Our conclusion is that venetoclax certainly has activity and efficacy in patients with t(11;14) in combination with bortezomib and dexamethasone without a significant effect on survival or increased mortality. We found a similar benefit in patients with a high BCL2 expression, determined by quantitative BCR, in patients who received the combination of venetoclax plus bortezomib and dexamethasone, however, this is not something we can translate to the clinic today because there is no validated assay to determine BCL2 expression or to identify appropriate cut points. That biomarker is currently being developed for ongoing and future trials.
Is there ongoing research to explore this subpopulation?
Clearly, there seems to be a subgroup of patients who don’t benefit and may be harmed by the use of venetoclax particularly in combination with bortezomib and dexamethasone. Those appear to be the patients with low BCL2 expression or high-risk cytogenetics.

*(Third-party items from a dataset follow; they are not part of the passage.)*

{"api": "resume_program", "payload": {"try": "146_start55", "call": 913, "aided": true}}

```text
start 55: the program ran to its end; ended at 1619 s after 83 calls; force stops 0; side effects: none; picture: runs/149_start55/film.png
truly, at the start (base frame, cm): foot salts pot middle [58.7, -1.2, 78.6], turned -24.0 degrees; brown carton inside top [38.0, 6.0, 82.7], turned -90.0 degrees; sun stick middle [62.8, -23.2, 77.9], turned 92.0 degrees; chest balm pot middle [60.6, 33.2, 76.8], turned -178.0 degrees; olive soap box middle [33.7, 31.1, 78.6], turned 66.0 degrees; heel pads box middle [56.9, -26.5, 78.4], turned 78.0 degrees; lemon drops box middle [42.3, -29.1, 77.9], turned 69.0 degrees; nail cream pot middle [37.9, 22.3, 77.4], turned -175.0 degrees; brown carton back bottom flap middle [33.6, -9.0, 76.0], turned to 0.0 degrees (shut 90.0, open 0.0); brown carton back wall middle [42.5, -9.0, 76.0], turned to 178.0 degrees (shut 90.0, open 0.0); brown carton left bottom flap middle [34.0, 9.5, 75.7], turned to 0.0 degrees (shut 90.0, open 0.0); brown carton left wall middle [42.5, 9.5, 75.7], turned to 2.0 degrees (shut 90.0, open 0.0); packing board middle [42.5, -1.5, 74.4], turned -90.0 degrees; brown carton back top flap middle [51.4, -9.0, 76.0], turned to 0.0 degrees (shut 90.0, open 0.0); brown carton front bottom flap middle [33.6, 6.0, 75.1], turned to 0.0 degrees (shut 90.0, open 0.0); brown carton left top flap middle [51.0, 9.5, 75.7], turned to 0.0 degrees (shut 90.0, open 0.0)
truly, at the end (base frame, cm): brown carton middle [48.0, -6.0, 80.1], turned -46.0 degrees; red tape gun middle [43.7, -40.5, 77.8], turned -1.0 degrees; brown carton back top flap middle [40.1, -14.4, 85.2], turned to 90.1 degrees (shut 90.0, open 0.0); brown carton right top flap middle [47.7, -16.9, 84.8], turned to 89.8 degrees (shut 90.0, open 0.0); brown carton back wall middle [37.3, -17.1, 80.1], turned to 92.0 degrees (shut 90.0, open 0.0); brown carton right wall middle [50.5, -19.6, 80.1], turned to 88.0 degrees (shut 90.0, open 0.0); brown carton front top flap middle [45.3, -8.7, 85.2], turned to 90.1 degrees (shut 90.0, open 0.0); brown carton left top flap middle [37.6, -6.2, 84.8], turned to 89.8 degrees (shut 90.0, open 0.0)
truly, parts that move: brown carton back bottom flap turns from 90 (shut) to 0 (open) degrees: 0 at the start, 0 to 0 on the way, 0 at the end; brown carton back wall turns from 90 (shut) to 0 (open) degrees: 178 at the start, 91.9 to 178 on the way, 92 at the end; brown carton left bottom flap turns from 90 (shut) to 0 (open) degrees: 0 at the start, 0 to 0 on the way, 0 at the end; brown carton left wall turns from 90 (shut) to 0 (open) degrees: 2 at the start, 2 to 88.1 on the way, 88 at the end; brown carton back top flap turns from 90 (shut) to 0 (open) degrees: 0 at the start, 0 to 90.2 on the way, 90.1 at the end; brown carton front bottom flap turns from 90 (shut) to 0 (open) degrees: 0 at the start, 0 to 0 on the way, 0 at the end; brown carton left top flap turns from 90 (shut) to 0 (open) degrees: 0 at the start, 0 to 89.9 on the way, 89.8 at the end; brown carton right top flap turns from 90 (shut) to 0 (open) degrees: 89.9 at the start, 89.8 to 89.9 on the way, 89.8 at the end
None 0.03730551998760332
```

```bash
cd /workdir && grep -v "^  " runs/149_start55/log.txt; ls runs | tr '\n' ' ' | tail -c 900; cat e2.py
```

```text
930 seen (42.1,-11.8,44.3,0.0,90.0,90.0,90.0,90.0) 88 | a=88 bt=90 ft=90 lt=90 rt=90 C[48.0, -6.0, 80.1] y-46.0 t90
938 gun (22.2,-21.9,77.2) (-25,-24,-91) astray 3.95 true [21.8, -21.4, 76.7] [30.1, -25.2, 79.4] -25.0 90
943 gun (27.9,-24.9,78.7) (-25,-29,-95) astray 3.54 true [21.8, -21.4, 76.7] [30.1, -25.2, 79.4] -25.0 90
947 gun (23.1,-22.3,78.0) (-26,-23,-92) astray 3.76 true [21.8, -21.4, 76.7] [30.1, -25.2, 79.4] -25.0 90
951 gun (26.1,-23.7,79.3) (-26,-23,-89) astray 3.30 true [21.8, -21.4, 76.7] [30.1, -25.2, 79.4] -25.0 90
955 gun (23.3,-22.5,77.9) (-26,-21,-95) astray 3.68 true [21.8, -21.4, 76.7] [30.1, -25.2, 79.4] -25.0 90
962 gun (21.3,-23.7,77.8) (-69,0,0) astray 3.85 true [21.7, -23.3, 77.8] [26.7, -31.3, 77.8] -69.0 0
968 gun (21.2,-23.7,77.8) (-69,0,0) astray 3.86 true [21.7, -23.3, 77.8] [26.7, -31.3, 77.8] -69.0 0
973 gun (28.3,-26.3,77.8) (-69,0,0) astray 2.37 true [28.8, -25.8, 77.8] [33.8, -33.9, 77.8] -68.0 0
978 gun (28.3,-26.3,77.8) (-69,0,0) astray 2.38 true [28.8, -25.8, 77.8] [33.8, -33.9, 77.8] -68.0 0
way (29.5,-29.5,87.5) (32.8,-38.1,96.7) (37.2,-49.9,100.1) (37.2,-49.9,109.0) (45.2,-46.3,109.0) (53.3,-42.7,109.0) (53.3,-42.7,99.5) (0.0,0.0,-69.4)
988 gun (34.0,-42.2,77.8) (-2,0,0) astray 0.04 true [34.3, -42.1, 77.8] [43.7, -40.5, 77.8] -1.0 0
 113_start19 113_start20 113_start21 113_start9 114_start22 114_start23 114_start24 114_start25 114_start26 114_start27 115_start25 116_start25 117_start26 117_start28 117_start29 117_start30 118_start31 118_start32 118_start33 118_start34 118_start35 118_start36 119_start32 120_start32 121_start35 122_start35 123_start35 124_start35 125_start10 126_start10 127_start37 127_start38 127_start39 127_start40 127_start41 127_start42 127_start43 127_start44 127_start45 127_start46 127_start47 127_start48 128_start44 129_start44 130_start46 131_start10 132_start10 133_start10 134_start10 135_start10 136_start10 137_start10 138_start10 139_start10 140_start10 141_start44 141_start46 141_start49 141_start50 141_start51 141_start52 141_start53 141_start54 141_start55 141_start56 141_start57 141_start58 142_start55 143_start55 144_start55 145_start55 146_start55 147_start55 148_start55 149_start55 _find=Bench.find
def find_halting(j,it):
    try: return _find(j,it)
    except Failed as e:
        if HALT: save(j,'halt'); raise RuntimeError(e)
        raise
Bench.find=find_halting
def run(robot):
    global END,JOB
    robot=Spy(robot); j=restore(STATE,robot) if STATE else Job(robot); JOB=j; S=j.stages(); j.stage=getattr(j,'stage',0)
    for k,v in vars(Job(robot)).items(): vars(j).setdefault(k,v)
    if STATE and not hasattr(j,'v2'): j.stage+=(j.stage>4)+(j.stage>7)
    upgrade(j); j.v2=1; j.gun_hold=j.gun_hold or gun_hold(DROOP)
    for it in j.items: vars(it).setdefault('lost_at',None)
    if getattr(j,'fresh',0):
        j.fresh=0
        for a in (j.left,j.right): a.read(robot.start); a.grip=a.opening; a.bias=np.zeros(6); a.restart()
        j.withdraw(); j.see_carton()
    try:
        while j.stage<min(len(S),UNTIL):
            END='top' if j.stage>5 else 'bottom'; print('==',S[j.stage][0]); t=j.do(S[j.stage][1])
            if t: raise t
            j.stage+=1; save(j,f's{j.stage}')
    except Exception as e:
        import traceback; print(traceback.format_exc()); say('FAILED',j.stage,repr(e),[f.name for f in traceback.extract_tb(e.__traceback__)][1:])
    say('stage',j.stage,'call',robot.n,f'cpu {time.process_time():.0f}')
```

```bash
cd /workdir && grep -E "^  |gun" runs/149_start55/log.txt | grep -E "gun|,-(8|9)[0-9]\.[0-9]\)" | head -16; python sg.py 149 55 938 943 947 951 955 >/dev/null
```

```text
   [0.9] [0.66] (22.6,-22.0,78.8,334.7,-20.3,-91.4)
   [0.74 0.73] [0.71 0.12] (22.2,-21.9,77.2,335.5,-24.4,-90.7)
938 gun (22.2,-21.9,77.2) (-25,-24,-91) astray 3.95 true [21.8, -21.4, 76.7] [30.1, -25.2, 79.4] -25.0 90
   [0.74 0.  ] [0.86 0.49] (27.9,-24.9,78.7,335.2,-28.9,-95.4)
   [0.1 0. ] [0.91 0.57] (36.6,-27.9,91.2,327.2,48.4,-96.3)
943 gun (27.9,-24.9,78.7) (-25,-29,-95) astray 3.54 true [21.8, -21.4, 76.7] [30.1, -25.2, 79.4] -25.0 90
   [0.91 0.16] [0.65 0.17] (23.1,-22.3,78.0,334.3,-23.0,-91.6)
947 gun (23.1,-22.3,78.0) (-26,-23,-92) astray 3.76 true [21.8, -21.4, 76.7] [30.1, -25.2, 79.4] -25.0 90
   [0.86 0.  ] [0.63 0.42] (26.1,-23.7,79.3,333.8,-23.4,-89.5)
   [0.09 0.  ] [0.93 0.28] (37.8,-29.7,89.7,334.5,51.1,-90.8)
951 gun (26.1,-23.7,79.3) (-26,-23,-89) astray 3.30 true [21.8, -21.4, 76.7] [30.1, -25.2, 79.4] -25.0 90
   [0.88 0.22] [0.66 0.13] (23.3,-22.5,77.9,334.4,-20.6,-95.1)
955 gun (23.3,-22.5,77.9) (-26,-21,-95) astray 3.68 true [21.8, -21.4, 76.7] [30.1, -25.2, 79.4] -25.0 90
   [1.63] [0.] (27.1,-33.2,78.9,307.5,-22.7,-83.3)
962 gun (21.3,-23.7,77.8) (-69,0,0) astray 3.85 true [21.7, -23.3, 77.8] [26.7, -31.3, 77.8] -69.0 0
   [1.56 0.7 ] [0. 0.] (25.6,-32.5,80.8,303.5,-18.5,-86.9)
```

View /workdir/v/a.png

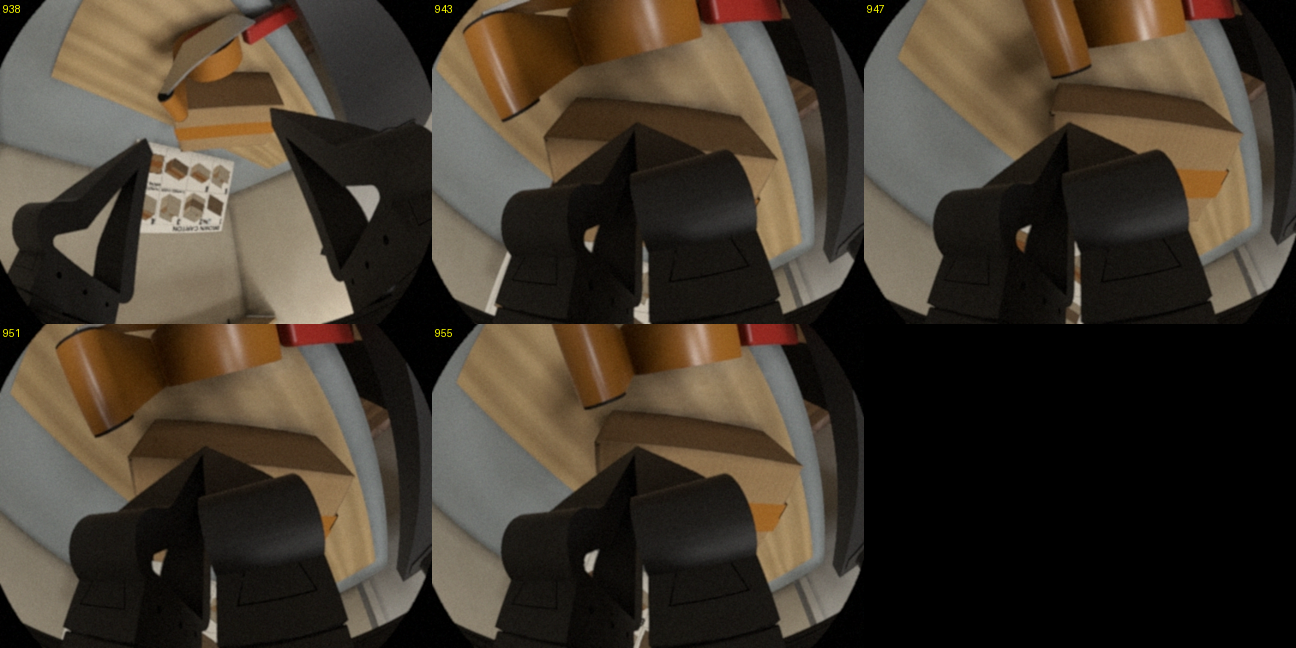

The CANOVA trial [NCT03539744] is looking at randomizing patients with the t(11;14) abnormality with relapsed myeloma to either venetoclax and dexamethasone or pomalidomide [Pomalyst] and dexamethasone. That will hopefully provide us with the information that we need to get a drug approval in the setting of t(11;14)-positive myeloma.
Does venetoclax improve PFS for patients with myeloma?
The answer is yes in patients with a t(11;14)-positive mutation and patients with high BCL2 expression, which represents roughly 50% of patients with myeloma. There is a potential role for this drug. So the ongoing trials are trying to identify exactly which subgroup of patients benefit, what combination delivers a benefit, and how much benefit does it convey. But at the same time, these trials give us the opportunity to understand the biology of the disease and find out why a subgroup of patients did not benefit.
What is the contribution of your results to our understanding of multiple myeloma?
The results contribute greatly to our understanding of the disease biology for two reasons. One, we need new treatments. The results of the BELLINI trial provides us with a blueprint of how we move this drug forward towards approval for patients who can benefit from it. The second reason is that venetoclax is part of an important class of drugs that targets an important pathway in myeloma.
The trial gives us a starting point for additional work to understand how inhibition of this BCL2 family of proteins, whether it’s venetoclax for BCL2 or some of the newer drugs against MCL1. How will it affect the different types of myeloma? We have been explaining, for the longest time, that myeloma is not 1 disease. We have multiple diseases based on the makeup of the genetic abnormality.
So it’s quite likely that this is a drug for a subgroup of patients with myeloma. The results help move the paradigm of thinking about multiple myeloma as different diseases with different treatments.